Submissions may be up to 18 pages long (excluding title page and references) in single-column format, using at least 11-point fonts, single-spacing between lines, and at least 1-inch margins all around. In addition, an appendix may be included at the end of the paper and will be read at the discretion of the reviewers. Submissions deviating significantly from these guidelines may be rejected without review. Please note that, as for all previous editions, SAGT 2024 implements a single-blind peer-review process.

Authors are strongly encouraged to structure their paper in a way that includes a clear presentation of the merits of the paper and a discussion of the importance of the results, as well as an exposition of the key conceptual and technical ideas.

The symposium proceedings will be published by Springer as a Lecture Notes in Computer Science (LNCS) proceedings volume in the ARCoSS subline. Accepted papers will be allocated at most 18 pages (including title page and references) in LNCS format in the proceedings. Please note that the LNCS format has much wider page margins. We recommend that authors use the LNCS format (provided as part of Springer's LaTeX2e package) to prepare their submission, but this is not a requirement for the submission. Please refer to Springer's Information for Authors for detailed guidelines on how to prepare the final manuscript.

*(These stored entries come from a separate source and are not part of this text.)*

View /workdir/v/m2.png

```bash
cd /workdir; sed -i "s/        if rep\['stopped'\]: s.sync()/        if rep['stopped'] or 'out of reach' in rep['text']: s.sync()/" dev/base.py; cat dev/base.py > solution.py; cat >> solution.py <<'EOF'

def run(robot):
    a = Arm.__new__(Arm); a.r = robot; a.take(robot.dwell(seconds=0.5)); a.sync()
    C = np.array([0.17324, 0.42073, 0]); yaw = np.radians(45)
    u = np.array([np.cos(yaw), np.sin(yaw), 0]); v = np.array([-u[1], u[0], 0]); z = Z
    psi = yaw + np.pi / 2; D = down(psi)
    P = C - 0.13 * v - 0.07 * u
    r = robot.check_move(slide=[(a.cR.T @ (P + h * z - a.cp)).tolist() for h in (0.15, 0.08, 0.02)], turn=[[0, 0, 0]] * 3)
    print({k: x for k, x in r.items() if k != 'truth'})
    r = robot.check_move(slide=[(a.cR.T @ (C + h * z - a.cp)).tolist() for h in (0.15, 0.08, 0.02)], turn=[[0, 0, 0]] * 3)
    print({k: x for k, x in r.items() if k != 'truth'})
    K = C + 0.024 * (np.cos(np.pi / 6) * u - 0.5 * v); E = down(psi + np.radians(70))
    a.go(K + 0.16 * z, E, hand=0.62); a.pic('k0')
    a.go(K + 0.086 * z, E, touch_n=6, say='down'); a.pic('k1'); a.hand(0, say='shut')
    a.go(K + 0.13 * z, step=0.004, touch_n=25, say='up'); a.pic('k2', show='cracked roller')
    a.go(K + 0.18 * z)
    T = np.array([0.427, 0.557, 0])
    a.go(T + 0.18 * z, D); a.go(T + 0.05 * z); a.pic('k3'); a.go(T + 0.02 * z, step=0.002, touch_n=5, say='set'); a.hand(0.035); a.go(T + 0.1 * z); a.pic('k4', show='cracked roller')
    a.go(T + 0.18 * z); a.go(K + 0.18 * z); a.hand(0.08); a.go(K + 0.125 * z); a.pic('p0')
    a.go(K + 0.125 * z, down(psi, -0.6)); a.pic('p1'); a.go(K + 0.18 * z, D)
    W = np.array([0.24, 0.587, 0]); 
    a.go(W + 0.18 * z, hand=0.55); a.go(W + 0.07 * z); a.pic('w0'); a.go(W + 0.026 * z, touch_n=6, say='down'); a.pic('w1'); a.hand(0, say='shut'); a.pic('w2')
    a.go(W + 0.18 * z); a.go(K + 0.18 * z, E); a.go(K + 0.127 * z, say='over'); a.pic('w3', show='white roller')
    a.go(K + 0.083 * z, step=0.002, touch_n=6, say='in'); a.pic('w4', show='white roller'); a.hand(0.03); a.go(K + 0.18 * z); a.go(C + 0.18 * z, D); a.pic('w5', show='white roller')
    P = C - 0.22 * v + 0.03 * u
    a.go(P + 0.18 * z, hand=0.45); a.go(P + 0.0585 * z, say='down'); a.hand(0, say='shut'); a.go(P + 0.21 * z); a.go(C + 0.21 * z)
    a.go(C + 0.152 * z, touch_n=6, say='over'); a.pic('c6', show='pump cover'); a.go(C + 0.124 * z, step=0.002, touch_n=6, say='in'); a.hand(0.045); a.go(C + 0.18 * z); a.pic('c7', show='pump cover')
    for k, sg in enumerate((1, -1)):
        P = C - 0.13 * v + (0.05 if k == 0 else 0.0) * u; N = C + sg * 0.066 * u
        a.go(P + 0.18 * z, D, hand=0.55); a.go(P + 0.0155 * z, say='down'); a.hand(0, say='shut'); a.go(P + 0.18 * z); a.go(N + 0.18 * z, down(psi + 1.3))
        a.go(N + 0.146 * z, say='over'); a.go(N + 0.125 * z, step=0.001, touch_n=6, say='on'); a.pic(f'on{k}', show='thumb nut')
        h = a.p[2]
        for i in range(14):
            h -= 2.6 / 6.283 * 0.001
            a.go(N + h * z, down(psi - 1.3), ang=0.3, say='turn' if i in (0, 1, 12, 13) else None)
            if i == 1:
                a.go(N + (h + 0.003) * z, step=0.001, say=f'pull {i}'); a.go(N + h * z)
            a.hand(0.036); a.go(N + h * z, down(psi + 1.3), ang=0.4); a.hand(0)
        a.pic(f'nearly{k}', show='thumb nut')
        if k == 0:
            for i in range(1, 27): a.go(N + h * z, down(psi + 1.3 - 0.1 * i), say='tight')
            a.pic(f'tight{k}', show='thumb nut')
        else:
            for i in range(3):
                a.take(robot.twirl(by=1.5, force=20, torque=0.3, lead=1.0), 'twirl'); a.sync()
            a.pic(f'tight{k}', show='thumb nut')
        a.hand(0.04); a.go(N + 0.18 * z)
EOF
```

To accommodate the publishing traditions of different fields, authors of accepted papers can choose to publish a one-page abstract of their paper in the proceedings. The paper must then provide a URL referring to the full version of the paper; authors should guarantee the link to be reliable for at least two years. Such papers must be formatted and submitted just like regular papers (as described above). 

Results previously published or presented at another archival conference prior to SAGT, or published (or accepted for publication) at a journal prior to the submission deadline, will not be considered for publication as regular papers. Simultaneous submission of regular papers to another conference with published proceedings is not allowed. Simultaneous submission of results to a journal is allowed only if the authors intend to publish the paper as a one-page abstract in SAGT 2024.

Best Paper Award

There will be a SAGT 2024 Best Paper Award, accompanied by a prize of 1000 Euro offered by Springer.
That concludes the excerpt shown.